Эстетика Достоевского: красивое страшно, ибо имморально. Можно любоваться и светлым идеалом, и темным... и вдруг прорывается: "что уму представляется позором, то сердцу - сплошь красотой". Очевидно, дело не в имморализме красоты Достоевского, а в анти-морализме его красоты. К тому идут вечные доказательства, что злое легко разлагает доброе и внедряется в побежденное и разложенное сознание. "Жизнь - копейка", говорит какой-нибудь Свидригайлов, подставляя лоб под Дунечкин револьвер, - "я ею не дорожу, вот я
стр. 336
какой". В сознании партнера (жертвы обыкновенно) происходит размышление: если этот человек сейчас так играет жизнью, то очевидно ему есть за что ею играть, он хочет или вот этого, или - ему и на жизнь наплевать. Так рассуждает человек - и ошибается, ибо никакого "вот этого", загадочность которого и губит Дунечку и всяких Дунечек, нет у Свидригайлова и не было, а жизнь ему не нужна и он с ней расплюется через сутки. Вся иллюзорная сила злых героев Достоевского в том, что они уже разложились и вообще представляют собой категорию "еще не застрелившихся за недосугом людей". Простое человеческое сознание отказывается абсорбировать этот полоумный факт, ищет рациональных и сентиментальных объяснений, в порядке этого искания тянется жалостно к этому же разлагающемуся самоубийце - тут и пропасть: он - самоубийца-профессионал и больше у него за душой ни гроша нет. В пропасти пустоты гибнет и новое сознание. Некий духовный упыризм.

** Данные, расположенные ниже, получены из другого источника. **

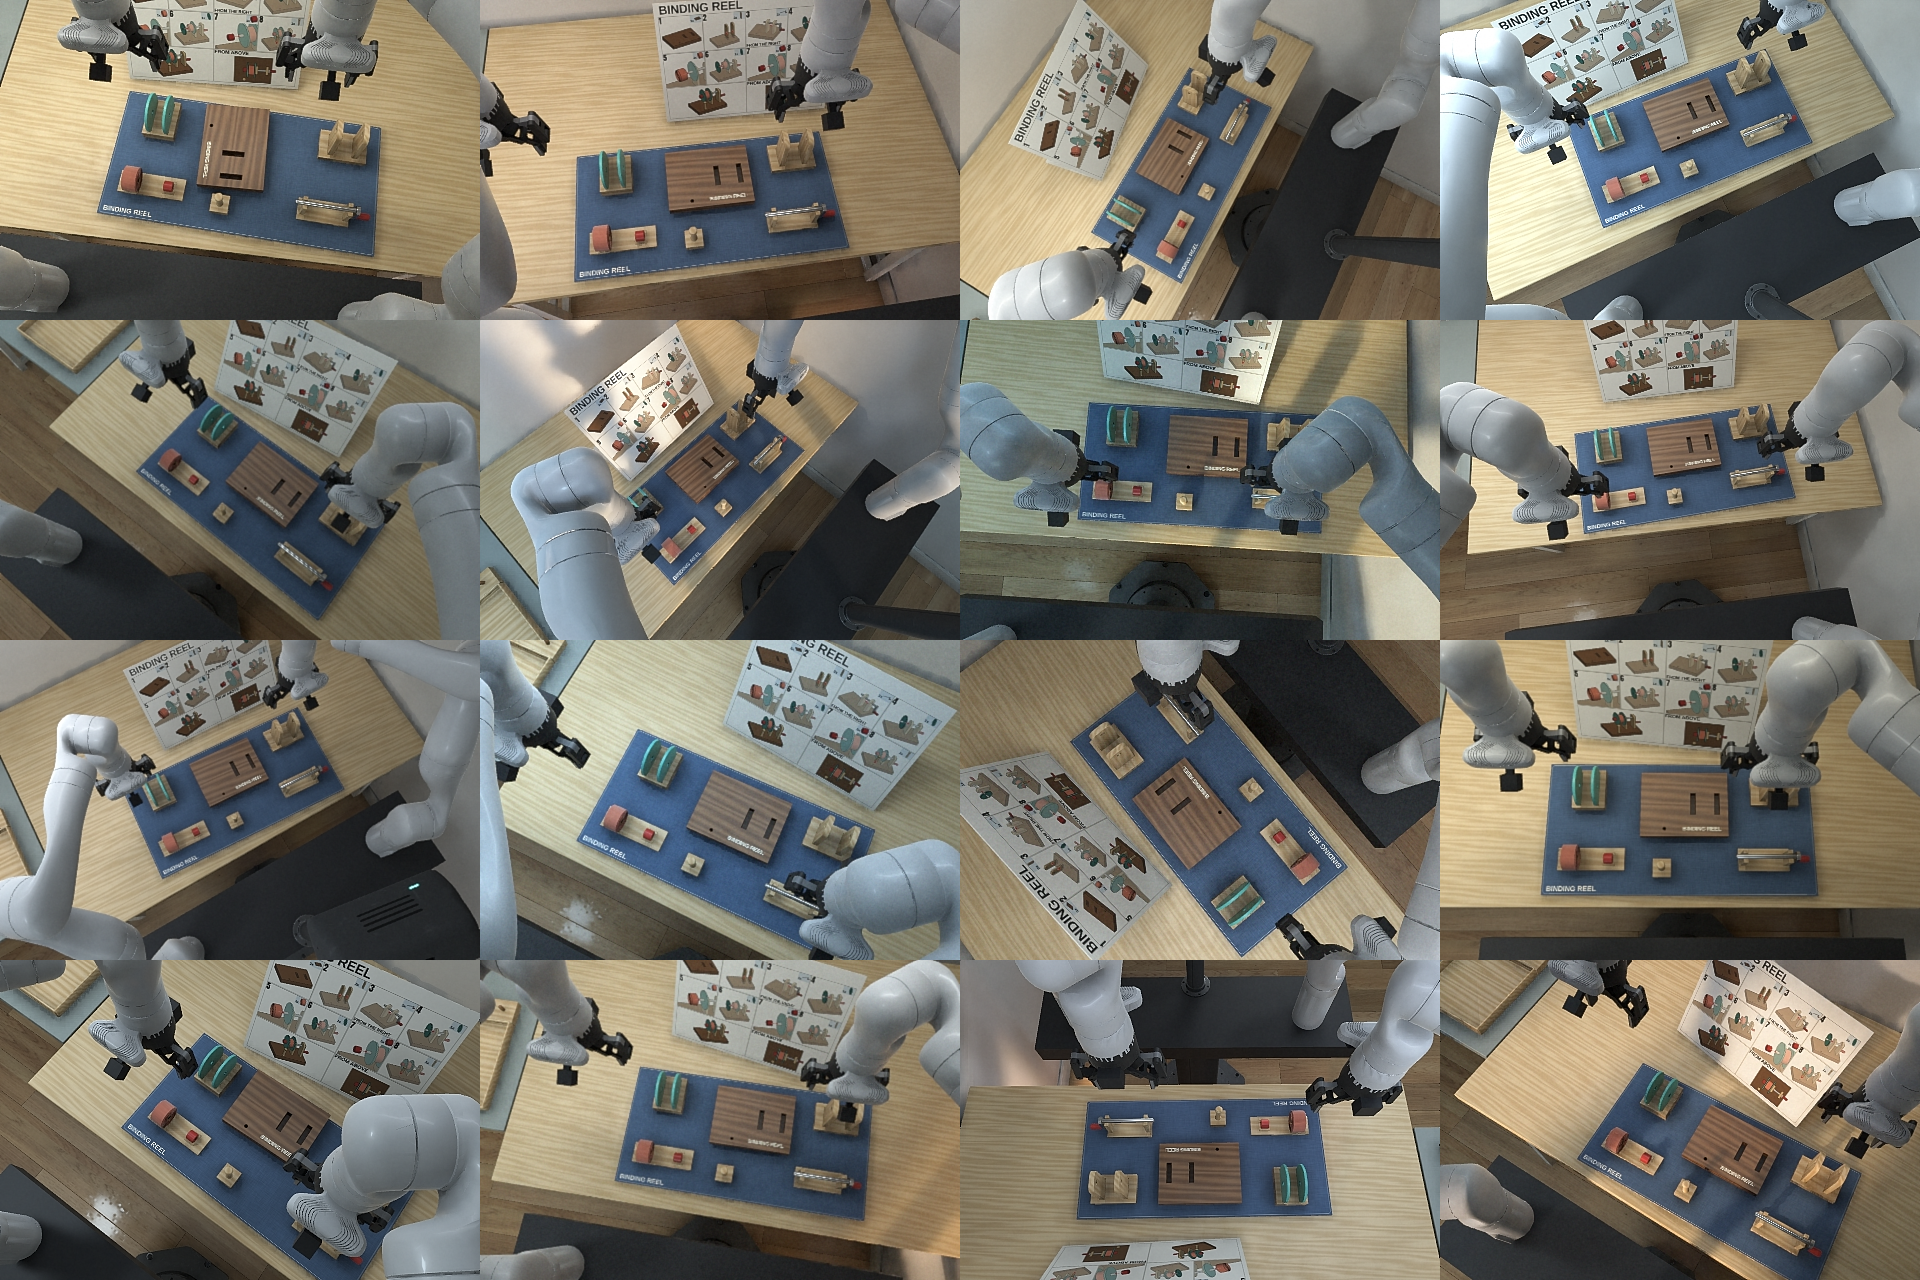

Окрестность наполнена идиотами: что-то блеет первый русский имажинист капитан Лебядкин, с паучьим добродушием острит Федька-каторжник над зарезанным им человеком. Самоубийцы охотятся друг за другом да пополняют свои ряды, "удивляя" четырнадцатилетних девочек.
Есть связь у "Исповеди" с Достоевским? - Есть. Выводы? - Мы предоставляем их читателю.